Part 5

107 8 2
                                    

"Lu masih hutang penjelasan loh sama kita," ungkap Ana saat ia bersama Melly dan Karin berada di halaman sekolah. Mereka duduk di kursi di bawah pohon.

"Penjelasan apalagi?" tanya Melly setelah menutup novel yang tadi ia baca.

"Lu belum cerita detail soal hubungan lu sama Kevin dan Rian. Waktu itu lu cuma bilang kalo lu mantannya Rian. Terus lu gak jelasin lagi."

Melly menghela nafasnya. Memang sulit menghindari rasa penasaran teman-temannya ini. Kalau sudah mau tahu sesuatu, segala hal akan dilakukan. Seolah mereka akan kelaparan kalau tidak mendapat jawaban memuaskan.

"Oke, gue cerita."

Ana dan Karin nampak semangat. Mereka mengatur duduk untuk lebih nyaman lagi.

"Jadi...emang bener gue itu mantannya Rian. Tapi waktu masih SMP sih. Kelas 2 gitu."

Melly memulai ceritanya. Ana menyambar. "Kelas 2 SMP?"

"Yup. Jadi dulu gue naksir sama dia karena emang anaknya ganteng, baik lagi. Dan karena gue orangnya blak-blakan alias gak tau malu, gue nembak dia," kata Melly dengan tawa lebarnya. Kalau diingat sekarang, rasanya memalukan sekali kelakuannya dulu.

"HA??" Ana dan Karin terkejut.

"Serius??? Terus diterima?"

"Iyalah. Rian terima gue dan kita jadian deh. Tapi ya gimana. Namanya juga anak SMP. Masih cinta monyet. Apa sih yang bisa dilakuin anak SMP? Pacarannya juga gak jelas. Gue lama-lama ngerasa aktif sendiri dan Riannya terima-terima aja. Jadi dibulan ke empat, gue putusin dia."

Ana dan Karin semakin terkejut. "Lu putusin seorang Rian Ardianto?"
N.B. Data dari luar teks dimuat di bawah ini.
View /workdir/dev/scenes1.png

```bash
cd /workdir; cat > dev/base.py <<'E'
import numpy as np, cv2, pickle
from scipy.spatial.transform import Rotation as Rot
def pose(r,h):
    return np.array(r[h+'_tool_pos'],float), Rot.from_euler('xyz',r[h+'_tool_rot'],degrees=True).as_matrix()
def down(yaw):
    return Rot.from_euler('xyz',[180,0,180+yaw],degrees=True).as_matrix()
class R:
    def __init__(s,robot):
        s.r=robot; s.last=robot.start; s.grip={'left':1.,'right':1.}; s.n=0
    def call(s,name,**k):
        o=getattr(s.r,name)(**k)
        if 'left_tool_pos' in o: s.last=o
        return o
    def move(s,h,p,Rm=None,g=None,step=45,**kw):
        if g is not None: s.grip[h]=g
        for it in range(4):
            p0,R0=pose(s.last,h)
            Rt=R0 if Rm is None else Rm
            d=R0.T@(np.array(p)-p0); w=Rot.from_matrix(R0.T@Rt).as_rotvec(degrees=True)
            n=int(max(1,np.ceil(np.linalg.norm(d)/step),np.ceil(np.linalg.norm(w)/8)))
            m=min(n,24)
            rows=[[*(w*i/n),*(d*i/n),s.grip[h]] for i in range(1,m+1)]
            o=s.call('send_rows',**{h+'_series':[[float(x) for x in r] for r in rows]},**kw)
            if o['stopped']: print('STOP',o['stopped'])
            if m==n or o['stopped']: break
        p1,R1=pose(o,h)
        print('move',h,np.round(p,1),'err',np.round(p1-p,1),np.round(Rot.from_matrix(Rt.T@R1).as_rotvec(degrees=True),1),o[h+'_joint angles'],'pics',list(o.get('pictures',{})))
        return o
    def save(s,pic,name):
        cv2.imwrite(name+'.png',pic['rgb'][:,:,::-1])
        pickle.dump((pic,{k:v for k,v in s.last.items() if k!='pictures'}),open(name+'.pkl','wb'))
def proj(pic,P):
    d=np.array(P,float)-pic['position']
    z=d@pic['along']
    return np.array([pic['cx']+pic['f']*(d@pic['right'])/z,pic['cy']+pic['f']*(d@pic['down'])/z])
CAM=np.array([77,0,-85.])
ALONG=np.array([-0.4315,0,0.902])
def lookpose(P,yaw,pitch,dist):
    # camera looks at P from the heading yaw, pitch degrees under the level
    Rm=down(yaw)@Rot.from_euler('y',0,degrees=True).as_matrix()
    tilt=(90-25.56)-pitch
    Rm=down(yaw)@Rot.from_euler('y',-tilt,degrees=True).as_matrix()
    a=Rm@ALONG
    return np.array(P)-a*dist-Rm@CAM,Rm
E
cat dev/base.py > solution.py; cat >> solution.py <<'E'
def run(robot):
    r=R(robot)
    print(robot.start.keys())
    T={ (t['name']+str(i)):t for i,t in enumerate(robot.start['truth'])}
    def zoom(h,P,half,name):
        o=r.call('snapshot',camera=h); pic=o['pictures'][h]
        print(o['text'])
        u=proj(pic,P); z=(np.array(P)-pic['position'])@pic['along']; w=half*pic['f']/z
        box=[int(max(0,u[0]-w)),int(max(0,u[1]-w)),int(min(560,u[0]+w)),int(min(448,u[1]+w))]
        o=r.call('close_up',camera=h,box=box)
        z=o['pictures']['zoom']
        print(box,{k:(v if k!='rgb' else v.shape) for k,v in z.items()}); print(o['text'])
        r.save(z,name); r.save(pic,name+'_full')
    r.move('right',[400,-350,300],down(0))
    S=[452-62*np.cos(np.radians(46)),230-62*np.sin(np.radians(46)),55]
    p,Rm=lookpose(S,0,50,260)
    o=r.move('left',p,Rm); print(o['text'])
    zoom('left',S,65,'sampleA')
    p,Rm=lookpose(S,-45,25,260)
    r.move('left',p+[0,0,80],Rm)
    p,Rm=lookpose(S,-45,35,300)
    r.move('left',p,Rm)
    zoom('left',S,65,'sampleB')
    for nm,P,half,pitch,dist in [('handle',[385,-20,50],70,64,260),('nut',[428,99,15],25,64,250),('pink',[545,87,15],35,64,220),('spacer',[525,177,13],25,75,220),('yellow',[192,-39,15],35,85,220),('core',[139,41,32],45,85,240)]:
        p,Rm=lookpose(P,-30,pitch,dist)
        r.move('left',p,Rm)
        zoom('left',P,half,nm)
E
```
"Iya. Tapi kita gak musuhan setelah itu. Kita berteman biasa aja."

"Terus gimana ceritanya sekarang kalian jadi deket? Gak canggung gitu?" tanya Karin.

Melly tersenyum. "Seperti yang gue bilang tadi. Itu cuma cinta monyet ala anak SMP, jadi gak perlu sampai menjauh atau gimana-gimana. Nah, gue sama Kevin sebelumnya emang udah temen akrab. Terus Kevin sama Rian jadi pasangan buat ikut pertandingan bulutangkis antar sekolah. Karena Kevin yang lama-lama sering bareng Rian, akhirnya gue jadi akrab lagi sama dia dan kita berteman sampai sekarang."

Ana dan Karin mengangguk paham. Jadi begitu ceritanya.

"Gue kok iri ya sama lu bisa deket sama mereka. Lu gak berminat macarin salah satunya gitu?"

Melly memukul kepala Karin pelan dengan novelnya. "Ngawur. Gue udah anggap mereka kakak gue. Yakali kita pacaran."

Melly memang sudah menganggap Kevin dan Rian seperti saudara. Kevin adalah tipe kakak yang menyebalkan, yang kehadirannya hanya untuk diajak ribut. Sedangkan Rian adalah tipe kakak yang mengayomi. Kalau ia ada masalah, larinya ke Rian. Ia akan dapat ketenangan. Kalau ia ingin cari hiburan, ia tinggal ajak ribut Kevin.

Karin tersenyum. ia kembali bertanya, "Terus Kevin itu aslinya gimana sih? Apa emang secuek itu?"

Melly sebenarnya malas cerita lagi. Tapi mana bisa ia terbebas dari rasa penasaran teman-temannya.

"Kalo Kevin...dia itu..."

"Gue kenapa?"

Melly terdiam. Kevin tahu-tahu sudah ada di depannya dengan tangan melipat didada. Ana dan Karin tersenyum kikuk.

"Gue kenapa?" tanya Kevin sekali lagi.

"Oh...itu...gak. Gue tadi mau cerita kalo lu itu aslinya baik, rajin, seru, terus..."

Kevin memutar bola matanya malas. "Alesan, udah sini uang lu mana! Gue mau pinjem."

Melly seketika bingung. "Pinjem uang? Dompet lu yang tebal itu kemana?"